Elkins Council takes new look at skateboarding
ELKINS — Elkins City Council has unanimously approved the first reading of ordinances that would reduce “borderline illegal” restrictions on skating in the city.
Recommended by the Elkins Rules and Ordinances Committee, the new ordinance would allow people to use skateboards, roller skates, rollerblades, motorized scooters and similar devices within Elkins city limits so long as it is conducted in a “prudent and careful manner,” according to a memo from the committee.
The new ordinance would sizably cut the original ordinance, Section 71.46, from six sections to just one that states, “No person shall ride or propel skateboards, in-line skates or roller skates except in a prudent and careful manner, with reasonable regard for the safety of the operator, other persons and the property of other persons.”
In the original ordinance that banned skating in city limits, offenders’ skateboards, roller skates and other similar devices would be seized by police and only returned after conviction, acquittal or payment of a fee. During the Jan. 9 City Council meeting, Elkins Police Chief Travis Bennett said the original ordinance is “unenforceable,” “archaic” and, regarding some items in the ordinance, “borderline illegal.”
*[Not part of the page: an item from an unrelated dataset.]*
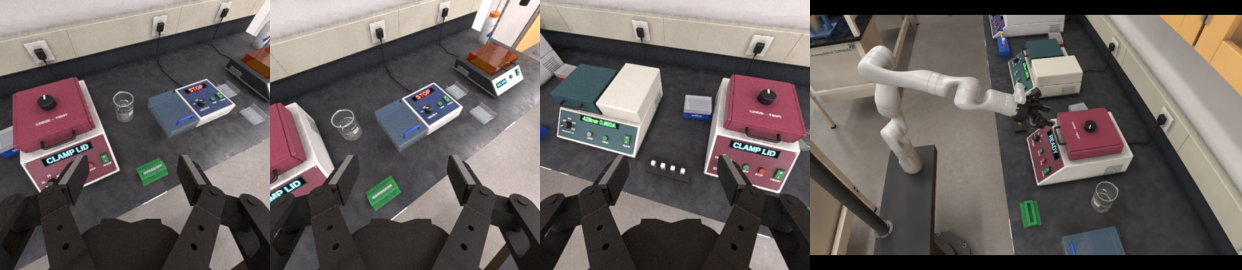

“…Seizing a skateboard if you see a person on a skateboard, to me that would be no different than saying ‘I’m going to seize your car if I catch you speeding’,” Bennett explained to council. “It’s kind of one of our rights, and we can’t just go and take people’s stuff.”
Bennett stated that he’d spoken with residents who had concerns about skating, but said he found most of their concerns to fall under the issue of trespassing more than the action of skating itself.
“In my eyes, those are all things we can enforce under a separate law, such as destruction of property or trespassing,” Bennett said.
He also acknowledged the concerns of those who had witnessed people skating in places such as bank parking lots; however, Bennett reminded council that those places are private property and because of that, if an officer saw someone skating on private property, they “could not do a thing about it” without a complaint from the property owner.
“That would be no different than us coming into your backyard because somebody was skateboarding in it and telling them to stop,” Bennett said. “Without a complaint from that property owner to initiate that, we can’t just go onto private property and enforce an ordinance like that.”
This change to the original ordinance comes after the Elkins Parks & Recreation Commission unanimously voted in November to move forward with the removal of the Elkins Skatepark from Glendale Park.
The Elkins Skatepark, built in 2009, is set to be relocated to property owned by the Refinery Church, who will take ownership of the skatepark from the EPRC, near North Elementary School and Highland Park.
The decision faced scrutiny from the community, with many from the Save the Park committee speaking out against the removal during EPRC meetings. A petition on Change.org called “Save the Elkins Skatepark” has received around 1,892 signatures, as of publication.
According to an email sent in September to The Inter-Mountain by Alice Sabitino, an initial leader of the skatepark project, before the park was built, skating throughout the city often resulted in multiple citations, and the confiscation of the skateboards, and eventually created an adversarial relationship between skaters and law enforcement and city businesses.
Elkins City Clerk Sutton Stokes explained to council on Jan. 9 that the change to the ordinance came after officials received a social media comment from David Helmick asking, “So is it still illegal for me to skate in Elkins? Since the skatepark is gonna be gone? Am I still going to get a 100 some dollar fine and my skateboard taken? Or do I have to learn how to play ‘pickleball’?”
“This led the communication specialist to then look into…he was curious,” Stokes told council. “Basically, he discovered how many different places it was mentioned and how really confusing and, ultimately, unenforceable it looked and that is what got the conversation into (the Rules and Ordinances Committee).”
The first reading also included changes to sidewalk ordinances, such as Section 93.004, which would allow people to wheel bicycles on sidewalks in the city, and the full removal of Section 93.005, which reiterated the rule against skating, specifically on sidewalks.
When Fourth Ward Council Member Nanci Bross-Fregonara questioned allowing skateboarding on city sidewalks and not cycling, Stokes explained that, most everywhere, skaters are considered pedestrians while bicyclists are considered vehicles. Bennett added that the new ordinance wouldn’t be able to encompass “every little thing” and that they would have to use discretion.